Gottesman-Szmelcman Architecture, Tel Aviv’in kuzeyindeki Arsuf kentinde bulunan Arsuf Residences projesini anlatıyor:
Uzun süreli bir proje olan The Arsuf Residences, yirmi yıl önce bir yarışma ile başladı. Gottesman-Szmelcman Architecture’ın deniz kenarındaki bu projesi, deniz manzarasını maksimize ederken, on özel konut biriminin iç mekan tasarımını da bireysel tercihlere bırakan bir çalışma olarak tasarlandı. Batıya bakan geniş teraslar ve kolonlarla destekli beton birimler ile formu tanımlanmış yapı, geniş açılı bir Akdeniz manzarasına hakim.
Gottesman-Szmelcman Architecture, bölgedeki mevcut topografyayı yansıtabilmek ve binanın cephesini bina çevresindeki kum tepeleri ile bütünleştirebilmek amacıyla binada beyaz beton kullanmayı tercih etti.
Girintili çıkıntılı ve tuhaf yüzeyli bir arazide, şiddetli rüzgarların ve deniz tuzunun sebep olduğu aşırı derecede aşındırıcı atmosfere karşı dayanabilen, bir yandan da birbirinden farklı on ayrı yerleşim biriminin deniz manzarasına bakabildiği stratejik bir tasarım oluşturmaya çalışan ekip, çalışma esnasında yerel yönetim ve çevresel faktörler ile ilişkili çeşitli sorunlarla karşılaştı.
Binanın kumullardan yükselen asimetrik sütunları, yapıları destekliyor ve yönlendirilmiş yonga levhaların desenlerini yansıtıyor.

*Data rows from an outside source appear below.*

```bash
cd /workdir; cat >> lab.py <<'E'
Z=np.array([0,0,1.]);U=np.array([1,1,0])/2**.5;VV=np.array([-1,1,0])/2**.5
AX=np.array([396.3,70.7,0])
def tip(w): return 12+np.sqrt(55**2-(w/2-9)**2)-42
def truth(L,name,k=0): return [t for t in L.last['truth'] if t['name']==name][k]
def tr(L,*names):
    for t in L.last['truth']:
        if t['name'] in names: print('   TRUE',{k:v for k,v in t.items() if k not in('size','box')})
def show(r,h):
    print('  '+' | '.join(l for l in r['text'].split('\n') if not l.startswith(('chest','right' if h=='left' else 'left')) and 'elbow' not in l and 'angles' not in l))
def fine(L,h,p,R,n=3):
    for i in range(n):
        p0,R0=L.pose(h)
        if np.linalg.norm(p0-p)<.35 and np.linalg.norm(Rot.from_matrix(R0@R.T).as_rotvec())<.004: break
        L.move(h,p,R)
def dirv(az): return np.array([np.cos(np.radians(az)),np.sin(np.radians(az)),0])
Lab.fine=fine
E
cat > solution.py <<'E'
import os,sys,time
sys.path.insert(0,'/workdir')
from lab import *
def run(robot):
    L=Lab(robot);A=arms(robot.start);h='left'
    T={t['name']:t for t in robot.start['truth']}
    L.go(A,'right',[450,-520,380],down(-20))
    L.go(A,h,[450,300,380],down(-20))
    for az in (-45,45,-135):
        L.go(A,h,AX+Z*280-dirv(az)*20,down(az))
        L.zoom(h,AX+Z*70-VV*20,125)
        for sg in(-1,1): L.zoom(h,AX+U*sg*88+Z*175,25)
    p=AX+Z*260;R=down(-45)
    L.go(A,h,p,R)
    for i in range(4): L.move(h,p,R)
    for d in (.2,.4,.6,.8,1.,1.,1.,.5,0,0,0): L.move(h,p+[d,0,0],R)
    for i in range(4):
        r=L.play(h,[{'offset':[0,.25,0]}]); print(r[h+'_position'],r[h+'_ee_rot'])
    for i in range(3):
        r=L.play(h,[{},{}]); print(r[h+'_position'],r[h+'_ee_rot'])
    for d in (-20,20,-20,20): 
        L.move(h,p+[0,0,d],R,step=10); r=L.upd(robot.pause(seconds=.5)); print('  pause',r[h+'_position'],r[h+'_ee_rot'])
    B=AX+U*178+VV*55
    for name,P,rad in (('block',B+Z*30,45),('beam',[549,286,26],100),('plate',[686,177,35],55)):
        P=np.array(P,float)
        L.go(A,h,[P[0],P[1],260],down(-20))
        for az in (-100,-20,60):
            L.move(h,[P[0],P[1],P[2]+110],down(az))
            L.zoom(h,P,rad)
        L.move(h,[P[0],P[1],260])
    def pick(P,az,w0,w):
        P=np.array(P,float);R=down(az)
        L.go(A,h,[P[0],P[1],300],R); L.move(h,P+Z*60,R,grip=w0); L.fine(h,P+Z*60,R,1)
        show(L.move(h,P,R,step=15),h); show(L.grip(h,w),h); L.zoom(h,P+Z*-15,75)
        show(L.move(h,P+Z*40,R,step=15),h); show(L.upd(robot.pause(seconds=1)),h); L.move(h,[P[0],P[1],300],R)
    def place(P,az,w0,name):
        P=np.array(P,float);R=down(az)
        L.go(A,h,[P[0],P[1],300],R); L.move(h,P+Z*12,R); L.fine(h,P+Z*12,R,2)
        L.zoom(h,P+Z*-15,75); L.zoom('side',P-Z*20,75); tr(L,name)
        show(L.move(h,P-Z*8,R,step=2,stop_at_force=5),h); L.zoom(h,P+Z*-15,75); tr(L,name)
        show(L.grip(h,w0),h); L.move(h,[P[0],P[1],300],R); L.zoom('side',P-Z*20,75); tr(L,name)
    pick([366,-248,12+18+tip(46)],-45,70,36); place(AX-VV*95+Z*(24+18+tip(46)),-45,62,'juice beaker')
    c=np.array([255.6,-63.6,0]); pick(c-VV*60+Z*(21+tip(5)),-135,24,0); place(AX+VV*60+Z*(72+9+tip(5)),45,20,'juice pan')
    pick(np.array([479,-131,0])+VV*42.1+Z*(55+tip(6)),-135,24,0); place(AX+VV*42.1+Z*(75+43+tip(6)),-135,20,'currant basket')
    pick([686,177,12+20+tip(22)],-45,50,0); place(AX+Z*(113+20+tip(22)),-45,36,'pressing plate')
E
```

Yeşil katmanlar, komşu yapılarla ilişkili olarak binanın ölçeğini hafifletmek amacıyla kullanıldı.
Dairelerin ve terasların dengelenmesine bağlı olarak tasarım ekibi çarpıcı yatay köprüler, kendinden destekli merdivenler ve dikey miller kullanarak Piranezyen oranlarında bir iç mekan yaratmayı başardı. Binanın altında konumlandırılan koyu renk yansıtıcı bir havuz sayesinde yapı üzerindeki genel etki arttırılırken, hacimlerin zenginliğini belirginleştiren bir aydınlatma düzeni ile bu etki daha da vurgulu kılındı.
Her bir birimde ayrı olarak çalışılmış iç mekanlar, Gottesman-Szmelcman Architecture ile ofis dışından gelen tasarımcılar ve mimarlar arasında ortak bir çalışma yürütülerek planlandı.. Firma, birimlerde eşsizliği ve çeşitlilik gösteren iç estetiği sağlayabilmek adına her bir birimde ikamet edenlerin, evlerine müdahale edecek olan iç mimarı kendilerinin seçmesini istedi. Seçilen ve önerilen işbirlikçilerin çoğu, kariyerine Gottesman-Szmelcman’da başlamış tasarımcılardı.
“Yapının çeşitli perspektiflerden ve yorumlamalardan faydalanabileceği görüşündeydik, ayrıca her bir müşteri ve tasarımcının mekandaki potansiyeli hangi şekillerde ele alabileceği konusunda bu yapının iyi bir vaka çalışması olarak değerlendirilebileceğini düşündük”.